Вот на последнее заявление я разозлилась, даже забыла дышать глубоко и часто, уперлась локтями в пол, чтобы заняться тем, что кажется важным: перетянуть ногу, у габ-служащих есть нечто вроде аптечки, и если порыться в справочнике… Саид в два пинка притиснул меня к стенке коридора, загнал в ноздри какие-то заглушки, тараща свои огромные глазищи на шлюз — дальний, за ним пепелац. Зрачки у Саида меньше игольного прокола, глаза совсем потеряли цвет. Я все думала про отрезанную ногу и было мне жутко. А потом от шлюза стала наползать серо-розовая паста, забивая собою весь коридор. Стена взбесившегося желе приближалась. Саид мысленно приказал мне: закрыть глаза! Положил руку на живот, второй дернул затылок — и плотно прижал губы к моим, не как целуют, а очень технически. Потому что сейчас он воспринимал себя в роли дыхательного аппарата и подробно, старательно думал мне инструкции. Вернее, себе и мне: это было в его генетической памяти, если можно так назвать возможности и обрывки мыслей, впрессованные в тебя, клона, еще до рождения.
«Клон-эхо» — всплыло в голове. Если честно, в голове вообще творилась паника. Всей кожей ощущаю, как до нас доползла желеподобная масса, плотно обхватила и поволокла по полу, оттеснила к самому шлюзу. Прижала, обтекла тело целиком, словно делая посмертный слепок. Если б не Саид с его паталогическим умением вытаскивать меня из могилки, уже теперь и был бы — посмертный. А так, дышим пока. Нас давит, я потихоньку расслабляюсь и уговариваю себя не паниковать. Саид спокоен более, чем любой Вася-габарит: он занят делом. Как улучшенный клон улучшенного — ну, там много раз надо повторить — он, оказывается, умеет не только забирать кислород из легких в кровь, но и отдавать. Так что я выдыхаю ему сонную смерть — а он возвращает мне довольно-таки питательную жизнь. Это безобразие жутко и ритмично повторяется раз за разом, ладонь то давит мне на нижние ребра тыльной стороной, то вживается в живот самому же Саиду. Кошмар продолжается вслепую, в ватности наглухо забитых пеной ушей, где грохочет кровь. Легкие резонируют и теперь они — мой слух. Ощущают могучие взрывные вибрации, рывки, дрожь всего габа. И еще сердце Саида, которое бьется довольно ровно, но постепенно замедляется. Я подло и без права на отказ от его жертвы спасаюсь, а он по моей вине засыпает и тонет, уходит все глубже от поверхности, именуемой «жизнь».

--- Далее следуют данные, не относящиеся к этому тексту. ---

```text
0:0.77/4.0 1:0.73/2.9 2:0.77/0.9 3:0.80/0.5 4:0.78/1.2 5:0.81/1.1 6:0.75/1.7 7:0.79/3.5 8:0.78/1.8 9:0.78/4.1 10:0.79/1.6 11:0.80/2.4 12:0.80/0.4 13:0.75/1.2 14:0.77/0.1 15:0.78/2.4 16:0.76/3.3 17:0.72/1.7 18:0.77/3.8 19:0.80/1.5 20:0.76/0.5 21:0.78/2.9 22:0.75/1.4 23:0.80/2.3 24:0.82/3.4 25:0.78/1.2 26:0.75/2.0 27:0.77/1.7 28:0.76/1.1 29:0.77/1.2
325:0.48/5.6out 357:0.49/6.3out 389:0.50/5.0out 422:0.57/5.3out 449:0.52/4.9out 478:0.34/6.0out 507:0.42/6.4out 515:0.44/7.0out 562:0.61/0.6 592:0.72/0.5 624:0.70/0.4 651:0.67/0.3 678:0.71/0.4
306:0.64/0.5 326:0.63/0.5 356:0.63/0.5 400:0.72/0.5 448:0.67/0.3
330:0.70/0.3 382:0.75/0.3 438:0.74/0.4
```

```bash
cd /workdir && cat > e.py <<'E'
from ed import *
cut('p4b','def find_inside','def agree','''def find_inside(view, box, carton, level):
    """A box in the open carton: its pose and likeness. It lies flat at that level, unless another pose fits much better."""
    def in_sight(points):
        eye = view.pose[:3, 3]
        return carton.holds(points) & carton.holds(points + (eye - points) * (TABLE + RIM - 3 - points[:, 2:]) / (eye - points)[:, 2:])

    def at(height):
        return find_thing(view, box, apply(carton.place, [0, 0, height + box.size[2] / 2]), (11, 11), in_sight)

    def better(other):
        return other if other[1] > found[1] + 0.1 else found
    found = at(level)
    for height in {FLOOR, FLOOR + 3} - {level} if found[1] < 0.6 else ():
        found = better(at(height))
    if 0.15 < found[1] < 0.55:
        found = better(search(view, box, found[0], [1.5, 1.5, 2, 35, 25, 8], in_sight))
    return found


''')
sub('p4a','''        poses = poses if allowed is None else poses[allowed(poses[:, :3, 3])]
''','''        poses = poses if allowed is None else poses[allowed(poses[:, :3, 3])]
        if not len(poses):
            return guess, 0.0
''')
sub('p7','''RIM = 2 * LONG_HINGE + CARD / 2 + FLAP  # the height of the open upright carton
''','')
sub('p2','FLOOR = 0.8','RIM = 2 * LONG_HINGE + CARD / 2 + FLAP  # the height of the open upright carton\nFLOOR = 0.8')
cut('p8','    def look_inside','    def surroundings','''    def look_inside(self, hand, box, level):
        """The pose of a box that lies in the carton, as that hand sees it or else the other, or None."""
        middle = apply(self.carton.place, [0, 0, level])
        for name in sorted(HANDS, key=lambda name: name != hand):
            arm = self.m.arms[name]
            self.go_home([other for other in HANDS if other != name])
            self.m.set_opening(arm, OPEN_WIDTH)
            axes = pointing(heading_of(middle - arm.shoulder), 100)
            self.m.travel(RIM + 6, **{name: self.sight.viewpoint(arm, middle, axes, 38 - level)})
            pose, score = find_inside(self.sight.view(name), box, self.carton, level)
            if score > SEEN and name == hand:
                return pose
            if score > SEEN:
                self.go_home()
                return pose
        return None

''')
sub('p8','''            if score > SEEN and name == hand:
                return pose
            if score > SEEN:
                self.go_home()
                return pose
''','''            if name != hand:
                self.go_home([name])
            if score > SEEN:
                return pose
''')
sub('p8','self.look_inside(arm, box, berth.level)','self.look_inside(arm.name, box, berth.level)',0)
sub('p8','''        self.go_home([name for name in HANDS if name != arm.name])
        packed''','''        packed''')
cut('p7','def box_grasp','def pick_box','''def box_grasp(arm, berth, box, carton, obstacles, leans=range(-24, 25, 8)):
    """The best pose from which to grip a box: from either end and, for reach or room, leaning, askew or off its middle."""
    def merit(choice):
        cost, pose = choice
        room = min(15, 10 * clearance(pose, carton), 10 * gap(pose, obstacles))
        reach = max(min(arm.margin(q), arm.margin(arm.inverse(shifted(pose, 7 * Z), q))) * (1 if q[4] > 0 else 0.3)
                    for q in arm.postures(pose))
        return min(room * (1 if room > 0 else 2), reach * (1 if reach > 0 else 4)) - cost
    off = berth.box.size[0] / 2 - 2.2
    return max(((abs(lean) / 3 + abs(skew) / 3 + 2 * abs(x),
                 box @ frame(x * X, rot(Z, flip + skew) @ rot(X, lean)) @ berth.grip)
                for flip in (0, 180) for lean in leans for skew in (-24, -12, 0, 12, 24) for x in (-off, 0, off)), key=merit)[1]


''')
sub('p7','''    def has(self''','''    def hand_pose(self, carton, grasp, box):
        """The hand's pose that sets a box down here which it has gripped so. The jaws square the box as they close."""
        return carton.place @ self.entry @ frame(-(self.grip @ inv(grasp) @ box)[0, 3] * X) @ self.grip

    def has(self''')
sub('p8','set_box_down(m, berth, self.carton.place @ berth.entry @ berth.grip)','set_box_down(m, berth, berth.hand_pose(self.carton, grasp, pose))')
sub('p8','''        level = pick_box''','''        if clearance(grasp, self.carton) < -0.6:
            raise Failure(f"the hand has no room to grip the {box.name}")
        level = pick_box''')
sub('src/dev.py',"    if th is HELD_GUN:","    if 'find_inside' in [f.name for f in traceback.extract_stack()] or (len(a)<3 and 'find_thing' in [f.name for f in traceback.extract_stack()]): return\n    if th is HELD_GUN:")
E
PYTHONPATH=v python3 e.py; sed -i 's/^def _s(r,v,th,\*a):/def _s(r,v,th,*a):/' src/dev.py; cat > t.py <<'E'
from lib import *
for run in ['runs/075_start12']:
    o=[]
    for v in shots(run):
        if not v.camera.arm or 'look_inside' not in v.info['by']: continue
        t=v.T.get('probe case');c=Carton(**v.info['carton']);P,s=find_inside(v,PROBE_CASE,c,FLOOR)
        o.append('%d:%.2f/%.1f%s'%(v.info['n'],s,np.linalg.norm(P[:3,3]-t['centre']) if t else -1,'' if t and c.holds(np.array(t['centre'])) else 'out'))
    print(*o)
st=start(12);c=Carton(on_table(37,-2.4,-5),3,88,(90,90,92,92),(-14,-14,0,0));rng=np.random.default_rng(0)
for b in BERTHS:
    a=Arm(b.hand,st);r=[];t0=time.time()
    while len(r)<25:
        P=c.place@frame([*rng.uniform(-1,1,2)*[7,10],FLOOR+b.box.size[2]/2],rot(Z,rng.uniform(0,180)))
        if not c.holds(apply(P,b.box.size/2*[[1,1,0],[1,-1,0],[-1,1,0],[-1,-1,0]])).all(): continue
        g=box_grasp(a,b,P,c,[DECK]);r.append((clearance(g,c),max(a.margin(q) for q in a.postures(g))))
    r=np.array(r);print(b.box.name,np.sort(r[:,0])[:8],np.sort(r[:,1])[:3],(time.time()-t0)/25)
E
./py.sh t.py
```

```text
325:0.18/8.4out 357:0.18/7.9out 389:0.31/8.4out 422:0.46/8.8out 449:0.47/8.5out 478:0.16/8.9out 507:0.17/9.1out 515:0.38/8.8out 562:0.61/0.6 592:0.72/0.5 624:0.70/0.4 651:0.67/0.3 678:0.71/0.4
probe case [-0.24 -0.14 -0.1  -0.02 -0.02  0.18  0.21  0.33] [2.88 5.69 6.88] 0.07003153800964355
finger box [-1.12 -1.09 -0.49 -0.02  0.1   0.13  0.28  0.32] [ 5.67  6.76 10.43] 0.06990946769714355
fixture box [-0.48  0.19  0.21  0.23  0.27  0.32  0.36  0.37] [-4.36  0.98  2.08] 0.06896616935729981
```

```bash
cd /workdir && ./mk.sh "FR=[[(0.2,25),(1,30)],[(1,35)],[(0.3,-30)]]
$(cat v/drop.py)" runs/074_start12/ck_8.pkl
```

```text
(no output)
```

Каждый служащий габа может точно учитывать время, утверждает инструкция. Она честна. Я доподлинно знаю, что отнимаю у Саида жизнь уже двадцать шесть минут, то есть раз пять я гарантированно сдохла по своему пределу живучести. Обнадеживает одно: вибрации и стуки пропали, что бы ни творилось вне пены, оно иссякло. Тишина давит хуже пены. Сознание помаленьку мутится, дышится труднее.
Наконец-то перемены! Спине больно: это подались лепестки шлюза-диафрагмы. Нас выдавило из тюбика перехода в главный тоннель. Губчатую массу застывшего желе рвут и тянут, потом наконец-то из неё выковыривают нас. Эффективно, но ничуть не деликатно.
Свет за шторами век. Воздуха так много — хоть глотай взахлеб, и голова кружится от нереальности спасения… Все, полегчало. Я стерла с лица неуместную улыбку, открыла глаза и сразу увидела морду минотавра, взбешенного до алой пены на прокушенной губе.
— В моем габе ур-родовать служащих и гостей! — он рыл копытом пол. Теперь я знаю: у него точно копыта. — Ур-рою. Ур-рою.
— Он жив? — шепотом понадеялась я, заглядывая из-за плеча безопасника и стараясь не упустить важного: Саида уложили в нечто вроде ванны, заменяющей носилки.